You Can’t Just Stop Using Money
So… I was browsing “money news” this morning, like I usually do, and I saw this Dutch News article about a man who decided to stop using money:
When Mundo Resink (35) realised that money was holding him back in life, he chose a drastic solution: to live without it.
For eight months between 2015 and 2016, he made himself the subject of his experiment. He travelled across Scotland and Portugal ‘and all the countries in between’, hitchhiking, volunteering and knocking on doors, until a sudden decline in his father’s health brought him back to Amsterdam, where he continued the project until he felt the experiment was over.
Whenever I read about experiments like these — and there are many — I always want to scream “BUT YOU’RE LIVING ON OTHER PEOPLE’S MONEY!” You can’t say “I gave up money and discovered that there were all kinds of wonderful people who would offer me food and shelter” without noting, at least on some level, that they bought that food and shelter with money.

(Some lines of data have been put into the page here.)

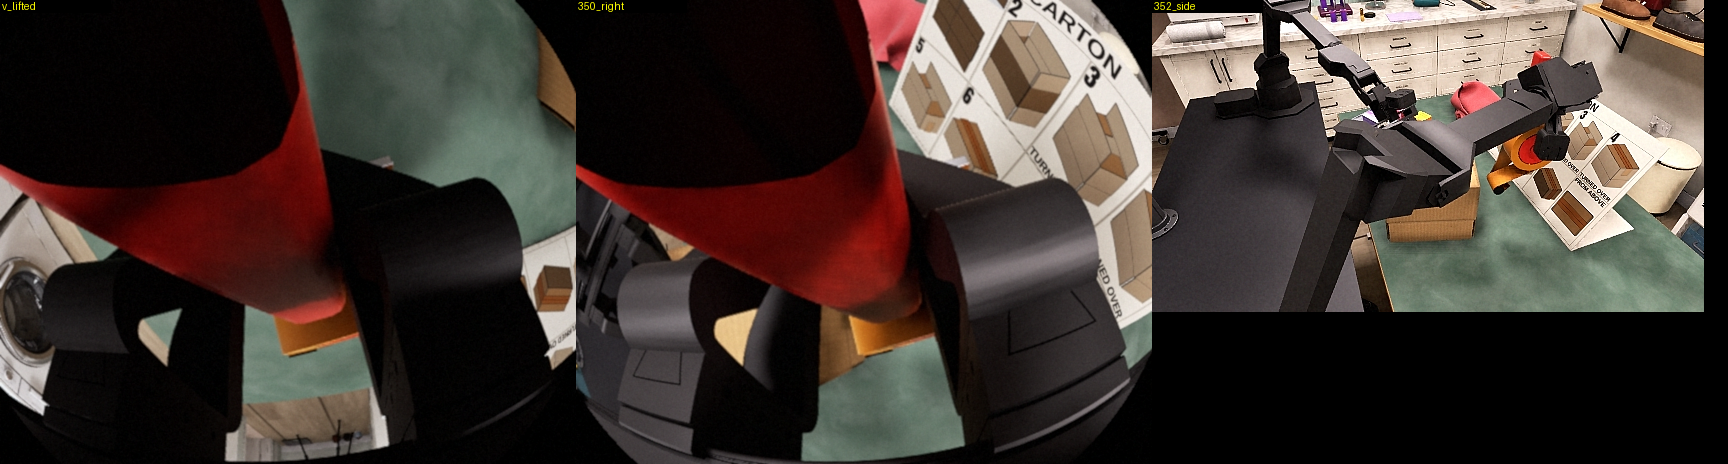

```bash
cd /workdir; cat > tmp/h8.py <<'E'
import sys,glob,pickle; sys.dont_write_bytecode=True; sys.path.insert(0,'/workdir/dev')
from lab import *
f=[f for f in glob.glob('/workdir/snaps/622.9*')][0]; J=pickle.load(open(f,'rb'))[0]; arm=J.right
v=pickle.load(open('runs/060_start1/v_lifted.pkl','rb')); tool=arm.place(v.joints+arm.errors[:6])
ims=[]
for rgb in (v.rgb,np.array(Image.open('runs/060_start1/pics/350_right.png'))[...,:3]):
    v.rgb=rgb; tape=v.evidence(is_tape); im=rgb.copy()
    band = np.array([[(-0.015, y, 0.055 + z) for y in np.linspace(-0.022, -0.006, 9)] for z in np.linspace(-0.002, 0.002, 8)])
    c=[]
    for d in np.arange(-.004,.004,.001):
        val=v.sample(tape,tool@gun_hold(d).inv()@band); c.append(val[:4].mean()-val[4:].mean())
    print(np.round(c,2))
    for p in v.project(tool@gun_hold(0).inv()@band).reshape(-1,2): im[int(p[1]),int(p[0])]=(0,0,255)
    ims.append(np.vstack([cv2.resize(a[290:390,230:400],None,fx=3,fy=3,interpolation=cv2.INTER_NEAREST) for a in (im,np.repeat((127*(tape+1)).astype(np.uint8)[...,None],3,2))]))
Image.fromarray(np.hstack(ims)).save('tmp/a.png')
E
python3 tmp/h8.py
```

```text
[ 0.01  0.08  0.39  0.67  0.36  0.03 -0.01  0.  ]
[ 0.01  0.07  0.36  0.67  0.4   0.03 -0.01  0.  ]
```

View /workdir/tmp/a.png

All those generous people can give you a place to sleep because, at some point in their lives, they paid for a couch — or a house large enough to have a spare bedroom.
Even intentional communities, where a group of people commit to growing their own food and taking care of their own basic needs, require money to get started; if you read Mark Sundeen’s The Unsettlers after our Billfold Book Review, you might remember just how much cash it took for that La Plata intentional community to get off the ground and back to the land. The whole reason the community ended up in La Plata, Missouri was because the family who founded it couldn’t afford to purchase real estate in Oregon.
I know I’m getting a little ranty, but this is a particular pet peeve of mine. You don’t get to opt out of money by borrowing items that other people have purchased with money. Call it an experiment in human connection or a study in vulnerability or a return to the barter system, but don’t frame it as “I’ve figured out how to live without money” because… you haven’t. Someone paid for that meal you’re eating.
When you visit Resink’s website, you learn that his experiment taught him how to move “beyond limiting beliefs like ‘but I have to make money’.” That statement isn’t necessarily false; part of what makes a family or a community work, for example, is the implicit promise that people will take turns supporting each other. But we haven’t gotten to the point where people don’t have to earn money.
Maybe once the whole Basic Income movement takes off, but not yet.